Doug was chosen to select and lead a contingent of fiddlers from Maine for the NPR radio program Prairie Home Companion broadcast live from Bangor, Maine, May 3, 2008:  http://prairiehome.publicradio.org/programs/2008/05/03/
Doug composes and arranges for Old Grey Goose International’s collaborations with other musicians and is a full-time musician, music educator, and concert and program producer based in Maine.

Doug Protsik photo

Eric Rolfson: guitar, mandolin, harmonica and upright bass

Eric grew up in France where he began playing rock and roll music in the mid-1960’s, influenced by the British and American bands of the period. His mother bought him a banjo as a high-school graduation present. He took it with him to Maine in 1969 where he also discovered the mandolin and began playing the traditional music of the region. While teaching in Europe, he wrote a textbook on how to use folksong in the classroom to teach American History and Social Studies. “Folksongs bring history to life,” Rolfson explained. “Because these songs tell a story, you quickly get to the essence of the drama. Live performance, which has immediate emotional impact for students, also helps them retain detail,” Rolfson noted. Rolfson currently works at the University of Maine as vice president for development.

Eric Rolfson photo

Bennett Konesni: guitar, banjo and upright bass

Bennett Konesni was raised in Maine and was naturally drawn into the strong communities of old-time music, sailing, and farming in the area.  At thirteen he shipped as a deckhand aboard local schooners, sailing Penobscot Bay and learning the traditional work songs of the tall ships as he raised sails and hauled anchor.  Later, at Middlebury College, Bennett co-founded the student farm and spent six months studying Zulu farming songs in South Africa.  He was awarded a Thomas J Watson fellowship to spend a postgraduate year in Tanzania, Ghana, Mongolia, Vietnam, Switzerland, and Holland studying worksongs of sea, field and steppe. This included 9 weeks of research in Khovd Aimag, Mongolia.  

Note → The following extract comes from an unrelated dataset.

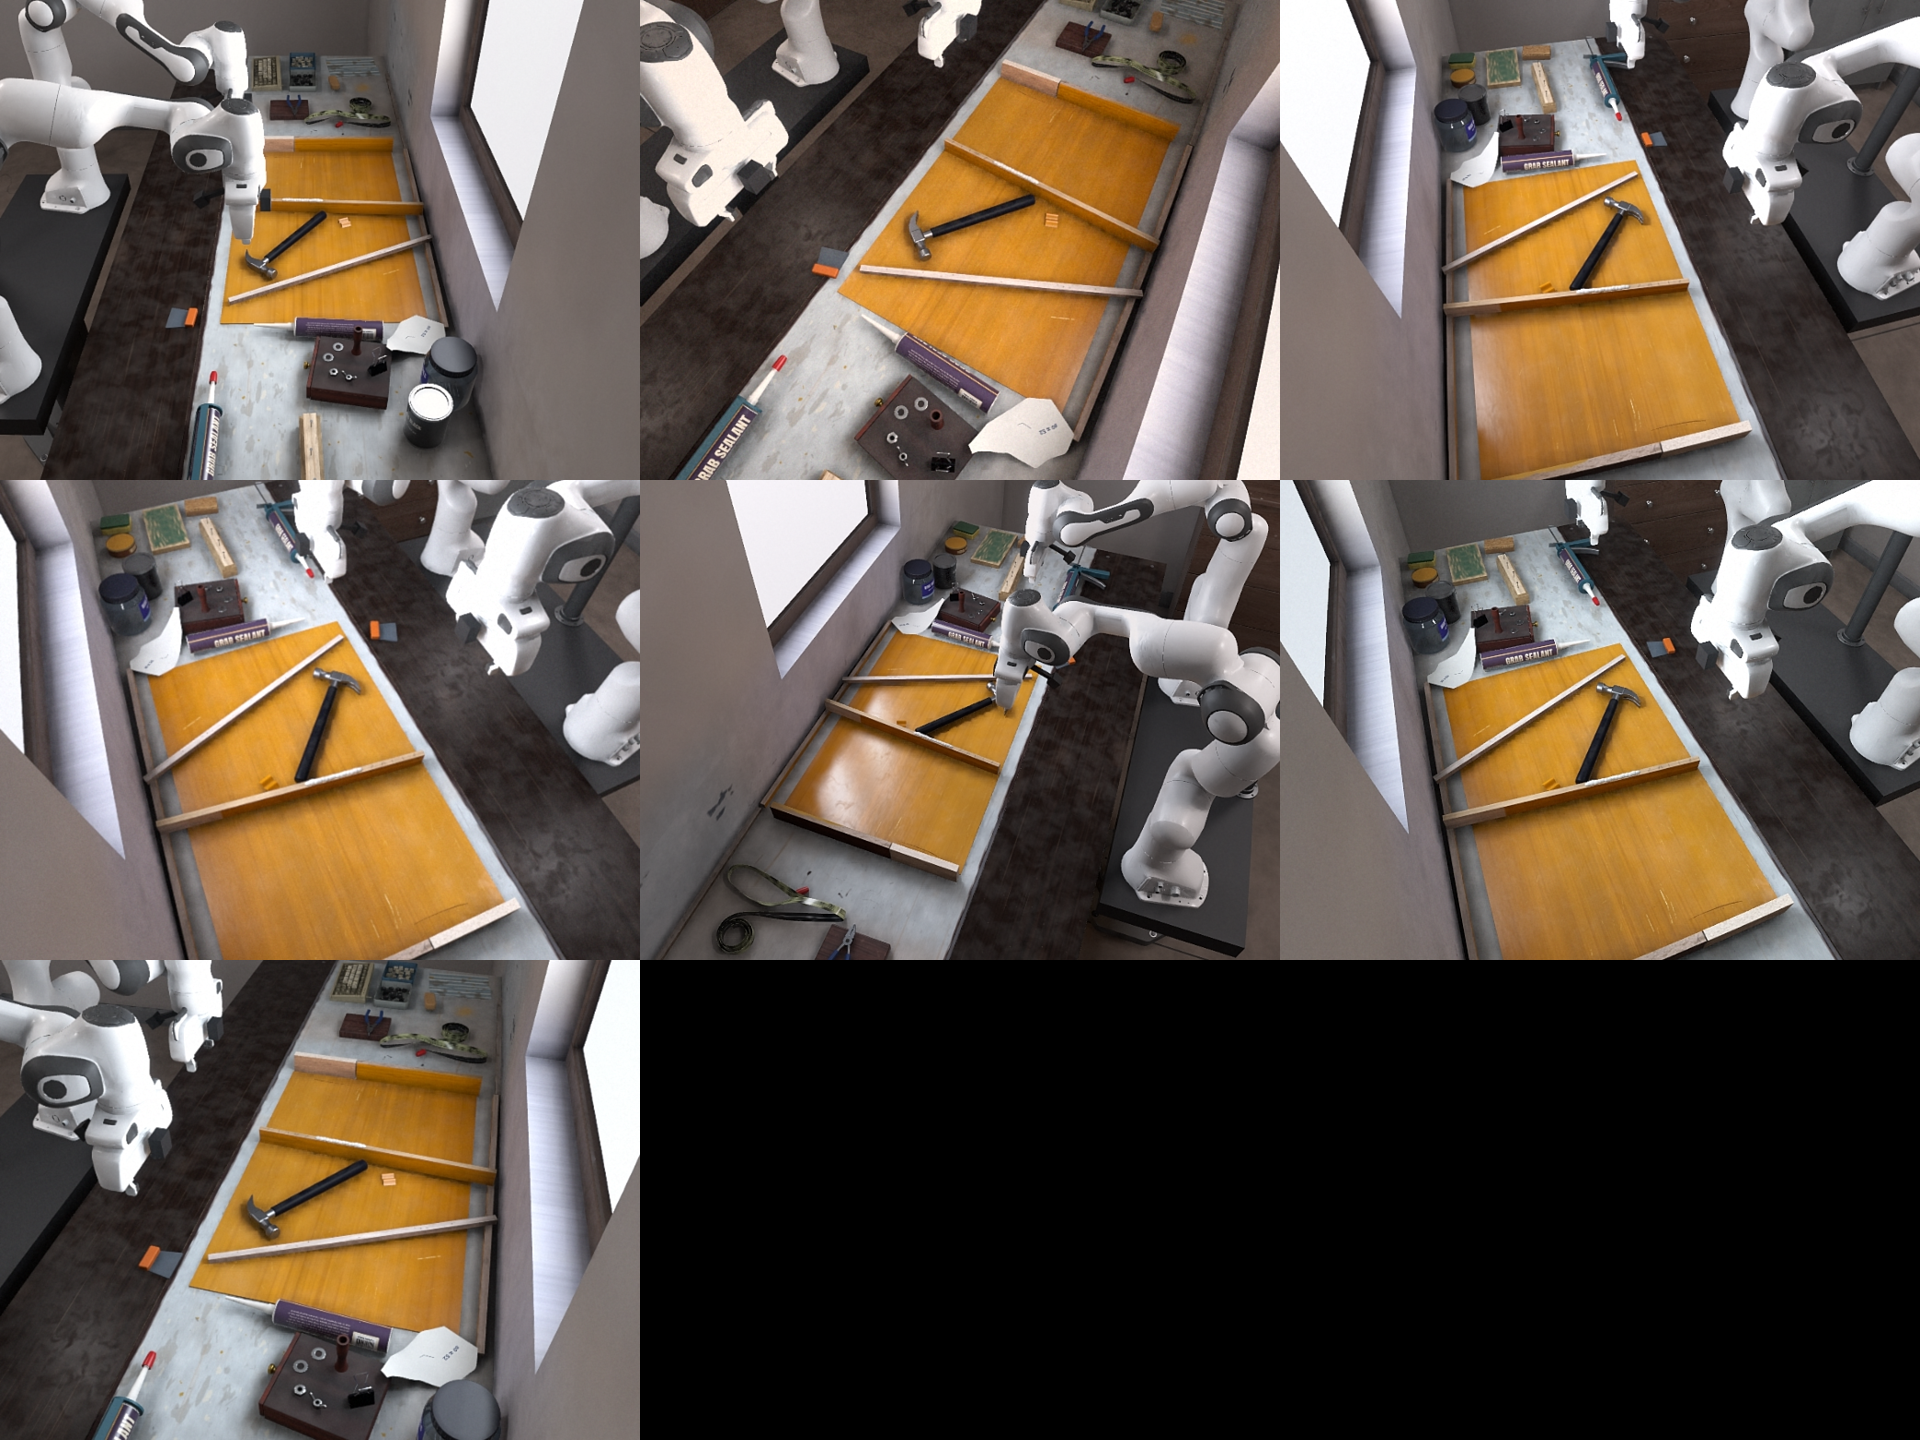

More recently Bennett co-founded Sylvester Manor, a 243-acre educational farm on Shelter Island, NY.  In addition to long-range strategic planning and outreach for the organization, his roles include teaching worksongs to the farm crew and directing the annual fall festival “Plant & Sing”, which brings the community to the farm to complete two week’s worth of garlic shucking and planting in a single morning, all while singing.  Bennett has given a Ted talk about his work, and speaks, teaches, and performs regularly throughout North America individually and as parts of several bands.  He and his wife Edith are building a homestead of their own in Belfast, Maine.